Business is going better than expected at technology group Siemens. CEO Roland Busch therefore raises the forecast. The share is approaching a record high ahead of the Annual General Meeting.
12.02.2026, 09.12 a.m.
Siemens increased earnings from its industrial business by 15 percent to €2.90 billion in the first quarter of fiscal year 2025/26 (as at the end of September), exceeding analysts' forecasts. They had expected an average of 2.64 billion euros. The bottom line was a profit of 2.22 billion euros, the Group announced on Thursday ahead of the Annual General Meeting. As expected, the profit was significantly below the previous year's figure of 3.87 billion. At that time, Siemens had earned 2.1 billion euros from the sale of the electric motor subsidiary Innomotics alone.
The results were well received by investors in the morning. In pre-market trading, the share price rose by around 3 percent to 263.75 euros.
On a comparable basis, Group sales climbed by 8 percent to 19.14 billion euros. This is at the upper end of the forecast for the year as a whole. Incoming orders soared by 10 percent to 21.37 billion, also exceeding the forecast. CEO Roland Busch (61) sees the start to the fiscal year as proof of the successful implementation of the strategy. "Siemens is very well positioned in its growth markets. Artificial intelligence is a strong growth driver for our business."
Siemens is now raising its profit expectations for the current fiscal year slightly. Adjusted earnings per share in 2025/26 will be between €10.70 and €11.10: Previously, the company had assumed 10.40 to 11.00 euros.
Digital Industries division recovers
Things are looking up for the problem child of recent years, the automation division Digital Industries (DI). In the first quarter, order intake and sales increased by 13 and 10 percent respectively, driven by the software business, on which Busch is particularly focusing. "We are creating the industrial counterpart to ChatGPT," he said in an interview with manager magazin. Initial impetus came from the multi-billion US acquisitions Altair and Dotmatics. The building technology and infrastructure division Smart Infrastructure continued to benefit from the boom in data centers in the USA - incoming orders soared by 22% to a record level.
The only disappointment was the cash inflow from operating activities (free cash flow), which attracted a lot of attention on the capital market and fell by more than half to EUR 677 million (EUR 1.58 billion). Legacy issues also played a role here: Siemens had manufactured fuel elements for nuclear power plants in Hanau for many years and has now paid 360 million euros for the German government to assume the costs for the disposal of radioactive waste after the nuclear phase-out and decommissioning of the site.

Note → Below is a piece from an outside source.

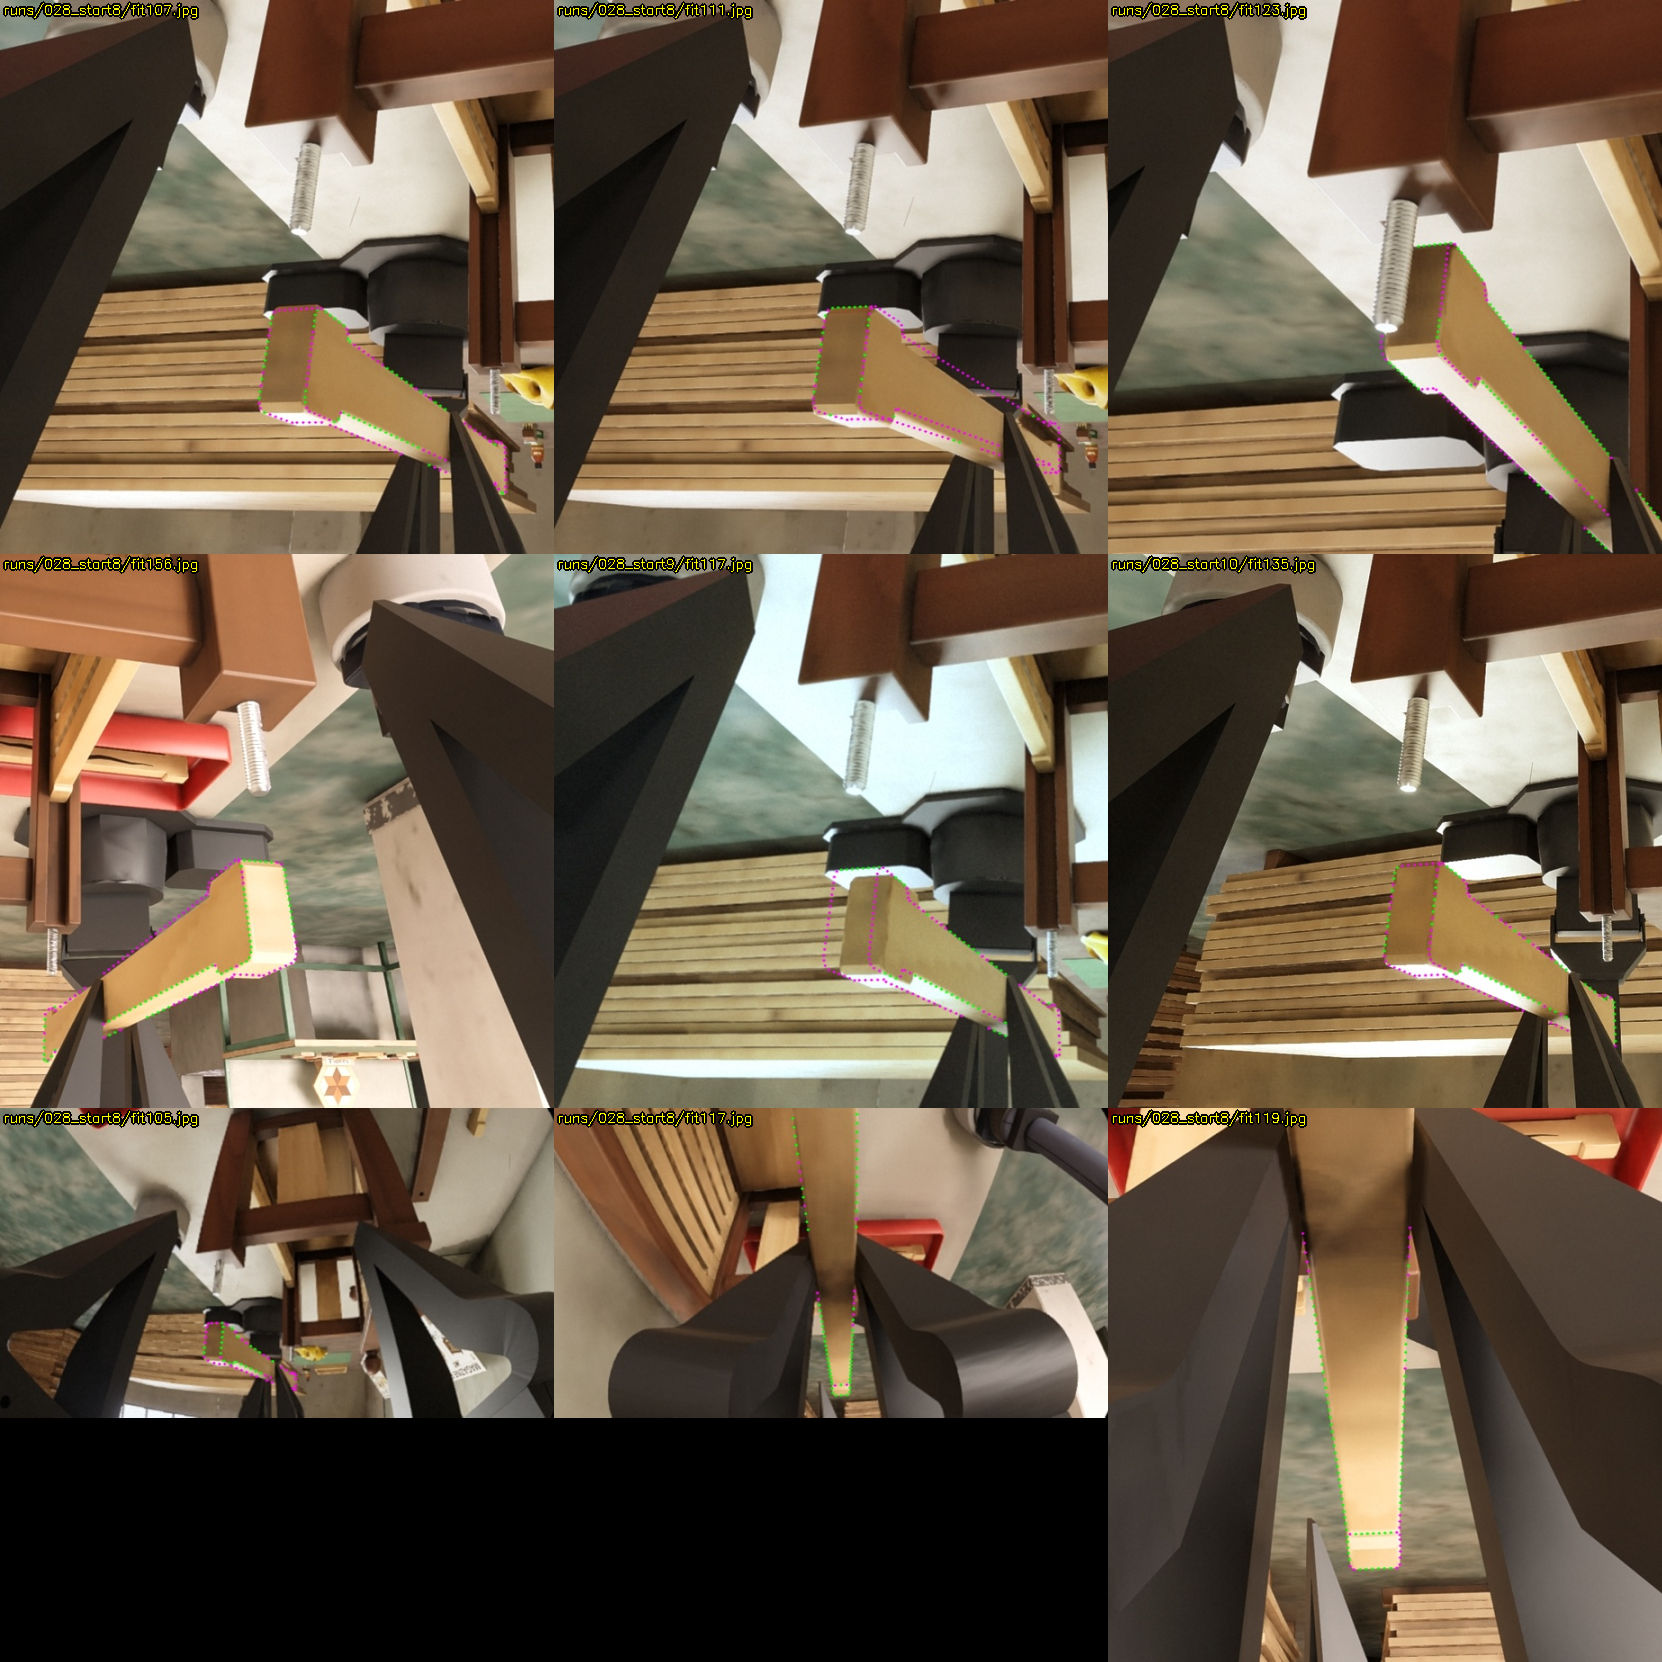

For the first time in six years, Siemens has invited its shareholders to an Annual General Meeting. The reason for this is a voting defeat last year. It is a first for Busch to appear live in front of the shareholders. More than 5000 shareholders have registered. Above all, they want to know how far Siemens has come on the way to becoming "One Tech Company", with which Busch wants to integrate the individual divisions more closely. The planned spin-off of the medical technology subsidiary Healthineers is also likely to be discussed.